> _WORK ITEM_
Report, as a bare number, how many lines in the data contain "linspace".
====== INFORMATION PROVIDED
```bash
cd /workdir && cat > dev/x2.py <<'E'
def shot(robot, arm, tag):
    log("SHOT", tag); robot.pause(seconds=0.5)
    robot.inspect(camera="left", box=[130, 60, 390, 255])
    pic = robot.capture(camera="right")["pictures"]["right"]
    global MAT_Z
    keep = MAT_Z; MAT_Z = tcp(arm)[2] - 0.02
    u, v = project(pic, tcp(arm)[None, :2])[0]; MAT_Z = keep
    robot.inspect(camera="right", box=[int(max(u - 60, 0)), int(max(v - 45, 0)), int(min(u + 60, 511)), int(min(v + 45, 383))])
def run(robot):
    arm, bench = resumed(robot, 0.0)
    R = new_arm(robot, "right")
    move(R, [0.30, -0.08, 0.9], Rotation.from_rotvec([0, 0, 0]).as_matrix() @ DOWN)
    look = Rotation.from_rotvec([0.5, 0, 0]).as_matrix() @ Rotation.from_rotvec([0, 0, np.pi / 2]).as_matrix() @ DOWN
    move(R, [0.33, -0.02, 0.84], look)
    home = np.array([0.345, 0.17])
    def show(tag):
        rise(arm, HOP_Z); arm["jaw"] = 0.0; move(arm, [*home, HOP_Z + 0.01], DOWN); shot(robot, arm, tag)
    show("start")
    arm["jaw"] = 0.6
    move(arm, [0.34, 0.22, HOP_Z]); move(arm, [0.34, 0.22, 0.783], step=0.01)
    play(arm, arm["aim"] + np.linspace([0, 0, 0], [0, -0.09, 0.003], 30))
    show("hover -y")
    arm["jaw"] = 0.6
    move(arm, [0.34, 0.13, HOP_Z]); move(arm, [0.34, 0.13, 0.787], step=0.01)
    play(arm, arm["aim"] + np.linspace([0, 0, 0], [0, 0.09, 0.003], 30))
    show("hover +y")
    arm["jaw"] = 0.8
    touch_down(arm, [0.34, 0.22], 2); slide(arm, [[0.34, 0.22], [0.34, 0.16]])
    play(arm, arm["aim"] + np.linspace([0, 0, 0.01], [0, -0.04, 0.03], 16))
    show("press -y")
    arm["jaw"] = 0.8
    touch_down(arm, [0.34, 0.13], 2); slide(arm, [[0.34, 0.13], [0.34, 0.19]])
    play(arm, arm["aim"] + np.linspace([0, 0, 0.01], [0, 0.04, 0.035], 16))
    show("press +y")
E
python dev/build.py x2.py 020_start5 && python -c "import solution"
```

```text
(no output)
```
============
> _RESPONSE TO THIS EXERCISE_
4